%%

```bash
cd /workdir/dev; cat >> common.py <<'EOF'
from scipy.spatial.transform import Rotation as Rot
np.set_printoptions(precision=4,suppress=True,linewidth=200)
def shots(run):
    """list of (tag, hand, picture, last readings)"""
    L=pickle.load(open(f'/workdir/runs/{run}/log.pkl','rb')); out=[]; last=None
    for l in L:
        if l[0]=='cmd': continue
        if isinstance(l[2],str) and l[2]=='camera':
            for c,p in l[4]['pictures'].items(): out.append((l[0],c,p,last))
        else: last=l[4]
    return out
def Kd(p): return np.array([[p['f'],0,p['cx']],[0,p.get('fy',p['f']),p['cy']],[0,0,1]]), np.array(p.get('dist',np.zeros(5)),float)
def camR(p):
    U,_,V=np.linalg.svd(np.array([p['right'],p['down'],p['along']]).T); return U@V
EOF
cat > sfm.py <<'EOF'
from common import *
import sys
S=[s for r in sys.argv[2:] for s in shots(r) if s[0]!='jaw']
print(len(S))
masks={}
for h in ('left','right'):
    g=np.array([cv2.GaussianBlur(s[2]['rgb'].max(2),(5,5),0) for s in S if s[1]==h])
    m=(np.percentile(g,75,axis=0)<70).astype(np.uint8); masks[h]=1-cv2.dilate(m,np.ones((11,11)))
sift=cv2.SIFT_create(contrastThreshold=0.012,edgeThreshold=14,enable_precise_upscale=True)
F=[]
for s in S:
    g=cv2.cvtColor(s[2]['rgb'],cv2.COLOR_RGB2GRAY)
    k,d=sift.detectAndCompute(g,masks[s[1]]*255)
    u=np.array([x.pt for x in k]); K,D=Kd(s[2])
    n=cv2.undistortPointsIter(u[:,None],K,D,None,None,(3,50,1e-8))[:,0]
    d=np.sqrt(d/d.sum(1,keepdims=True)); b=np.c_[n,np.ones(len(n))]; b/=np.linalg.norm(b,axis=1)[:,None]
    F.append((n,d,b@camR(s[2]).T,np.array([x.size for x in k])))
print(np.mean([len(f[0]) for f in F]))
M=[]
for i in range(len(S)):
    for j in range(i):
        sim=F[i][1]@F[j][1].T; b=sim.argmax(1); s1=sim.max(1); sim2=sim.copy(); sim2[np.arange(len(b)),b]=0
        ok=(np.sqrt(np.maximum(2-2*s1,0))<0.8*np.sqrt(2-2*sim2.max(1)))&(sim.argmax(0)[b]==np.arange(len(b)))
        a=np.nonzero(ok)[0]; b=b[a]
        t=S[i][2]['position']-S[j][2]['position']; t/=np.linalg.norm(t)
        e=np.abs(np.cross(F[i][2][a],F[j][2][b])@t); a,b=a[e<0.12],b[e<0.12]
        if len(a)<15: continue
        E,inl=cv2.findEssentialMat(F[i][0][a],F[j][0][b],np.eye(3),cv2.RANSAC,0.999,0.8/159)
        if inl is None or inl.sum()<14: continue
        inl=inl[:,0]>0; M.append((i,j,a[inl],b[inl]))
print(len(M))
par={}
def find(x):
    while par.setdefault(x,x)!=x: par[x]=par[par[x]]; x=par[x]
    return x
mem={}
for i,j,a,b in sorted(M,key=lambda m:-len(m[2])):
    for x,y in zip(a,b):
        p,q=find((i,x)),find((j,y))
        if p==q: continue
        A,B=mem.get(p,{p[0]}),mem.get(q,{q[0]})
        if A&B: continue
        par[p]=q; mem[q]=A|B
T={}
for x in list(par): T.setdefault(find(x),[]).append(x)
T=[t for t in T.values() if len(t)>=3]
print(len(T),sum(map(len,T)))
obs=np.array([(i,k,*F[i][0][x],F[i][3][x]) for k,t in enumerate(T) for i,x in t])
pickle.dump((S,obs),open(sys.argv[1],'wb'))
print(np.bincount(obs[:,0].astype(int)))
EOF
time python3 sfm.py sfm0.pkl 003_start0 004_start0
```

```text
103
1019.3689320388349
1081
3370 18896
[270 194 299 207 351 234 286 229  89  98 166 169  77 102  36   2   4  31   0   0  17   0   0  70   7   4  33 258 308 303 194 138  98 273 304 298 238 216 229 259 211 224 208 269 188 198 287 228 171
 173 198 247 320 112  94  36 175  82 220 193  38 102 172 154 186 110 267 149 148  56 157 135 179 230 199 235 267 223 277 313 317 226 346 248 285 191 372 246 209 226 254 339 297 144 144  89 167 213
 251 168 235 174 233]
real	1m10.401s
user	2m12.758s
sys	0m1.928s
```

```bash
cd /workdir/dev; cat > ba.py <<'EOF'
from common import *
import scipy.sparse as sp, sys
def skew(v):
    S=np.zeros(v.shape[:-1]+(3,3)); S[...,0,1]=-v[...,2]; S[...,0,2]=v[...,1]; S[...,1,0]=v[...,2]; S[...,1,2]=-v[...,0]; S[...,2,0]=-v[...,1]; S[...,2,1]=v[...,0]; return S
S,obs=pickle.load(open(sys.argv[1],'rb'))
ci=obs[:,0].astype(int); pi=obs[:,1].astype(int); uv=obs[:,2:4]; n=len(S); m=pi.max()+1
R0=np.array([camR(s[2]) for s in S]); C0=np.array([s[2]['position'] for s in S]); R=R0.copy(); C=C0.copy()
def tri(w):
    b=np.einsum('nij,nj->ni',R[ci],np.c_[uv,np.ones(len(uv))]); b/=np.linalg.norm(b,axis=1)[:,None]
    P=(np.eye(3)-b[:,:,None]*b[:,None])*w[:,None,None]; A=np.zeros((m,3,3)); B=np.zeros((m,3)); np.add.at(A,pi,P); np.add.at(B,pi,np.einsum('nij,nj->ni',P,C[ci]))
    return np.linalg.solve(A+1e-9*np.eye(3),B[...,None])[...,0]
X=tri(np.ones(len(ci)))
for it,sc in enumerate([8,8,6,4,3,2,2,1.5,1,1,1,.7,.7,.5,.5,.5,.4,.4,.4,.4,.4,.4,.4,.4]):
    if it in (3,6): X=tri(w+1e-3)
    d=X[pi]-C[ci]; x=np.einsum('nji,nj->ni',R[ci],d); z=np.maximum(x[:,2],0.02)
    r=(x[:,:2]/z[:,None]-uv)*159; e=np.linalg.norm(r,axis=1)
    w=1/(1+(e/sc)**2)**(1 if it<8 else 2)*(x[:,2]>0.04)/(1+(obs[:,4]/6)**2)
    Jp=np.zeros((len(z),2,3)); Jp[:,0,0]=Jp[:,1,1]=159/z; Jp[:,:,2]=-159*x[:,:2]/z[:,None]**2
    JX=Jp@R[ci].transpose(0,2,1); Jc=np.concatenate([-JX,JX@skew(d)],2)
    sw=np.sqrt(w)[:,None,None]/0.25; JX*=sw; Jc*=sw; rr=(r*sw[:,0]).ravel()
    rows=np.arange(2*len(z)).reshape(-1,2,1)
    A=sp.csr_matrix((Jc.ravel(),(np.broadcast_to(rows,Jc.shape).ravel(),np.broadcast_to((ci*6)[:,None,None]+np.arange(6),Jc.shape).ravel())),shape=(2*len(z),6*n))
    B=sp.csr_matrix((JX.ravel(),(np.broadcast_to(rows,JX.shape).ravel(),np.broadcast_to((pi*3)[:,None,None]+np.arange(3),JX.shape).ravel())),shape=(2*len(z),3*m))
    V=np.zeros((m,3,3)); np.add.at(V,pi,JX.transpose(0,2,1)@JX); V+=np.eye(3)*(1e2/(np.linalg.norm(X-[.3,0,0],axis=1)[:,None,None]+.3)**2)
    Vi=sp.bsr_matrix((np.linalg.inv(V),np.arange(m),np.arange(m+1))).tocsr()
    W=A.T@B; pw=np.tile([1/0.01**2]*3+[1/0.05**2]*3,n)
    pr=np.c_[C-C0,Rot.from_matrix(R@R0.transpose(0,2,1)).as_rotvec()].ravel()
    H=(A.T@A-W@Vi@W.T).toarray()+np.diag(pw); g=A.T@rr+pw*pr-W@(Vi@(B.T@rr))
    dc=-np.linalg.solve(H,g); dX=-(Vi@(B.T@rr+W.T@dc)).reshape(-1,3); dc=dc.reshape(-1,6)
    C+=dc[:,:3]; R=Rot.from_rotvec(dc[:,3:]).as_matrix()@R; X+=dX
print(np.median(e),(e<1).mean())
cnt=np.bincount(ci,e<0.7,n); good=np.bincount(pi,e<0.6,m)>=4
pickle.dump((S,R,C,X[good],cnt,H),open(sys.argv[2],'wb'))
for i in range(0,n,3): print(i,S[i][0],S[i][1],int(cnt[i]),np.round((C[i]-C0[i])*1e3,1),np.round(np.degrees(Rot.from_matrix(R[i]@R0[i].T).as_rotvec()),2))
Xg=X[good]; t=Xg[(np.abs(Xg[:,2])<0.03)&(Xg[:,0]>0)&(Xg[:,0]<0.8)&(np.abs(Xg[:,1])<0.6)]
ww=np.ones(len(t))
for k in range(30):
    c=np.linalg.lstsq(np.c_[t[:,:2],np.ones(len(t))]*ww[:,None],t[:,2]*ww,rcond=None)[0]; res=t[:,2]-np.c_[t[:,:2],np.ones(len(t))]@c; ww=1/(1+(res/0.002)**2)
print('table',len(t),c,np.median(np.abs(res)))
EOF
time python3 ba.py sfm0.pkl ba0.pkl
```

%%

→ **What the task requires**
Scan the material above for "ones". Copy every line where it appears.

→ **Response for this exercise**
    m=(np.percentile(g,75,axis=0)<70).astype(np.uint8); masks[h]=1-cv2.dilate(m,np.ones((11,11)))
    d=np.sqrt(d/d.sum(1,keepdims=True)); b=np.c_[n,np.ones(len(n))]; b/=np.linalg.norm(b,axis=1)[:,None]
    b=np.einsum('nij,nj->ni',R[ci],np.c_[uv,np.ones(len(uv))]); b/=np.linalg.norm(b,axis=1)[:,None]
X=tri(np.ones(len(ci)))
ww=np.ones(len(t))
    c=np.linalg.lstsq(np.c_[t[:,:2],np.ones(len(t))]*ww[:,None],t[:,2]*ww,rcond=None)[0]; res=t[:,2]-np.c_[t[:,:2],np.ones(len(t))]@c; ww=1/(1+(res/0.002)**2)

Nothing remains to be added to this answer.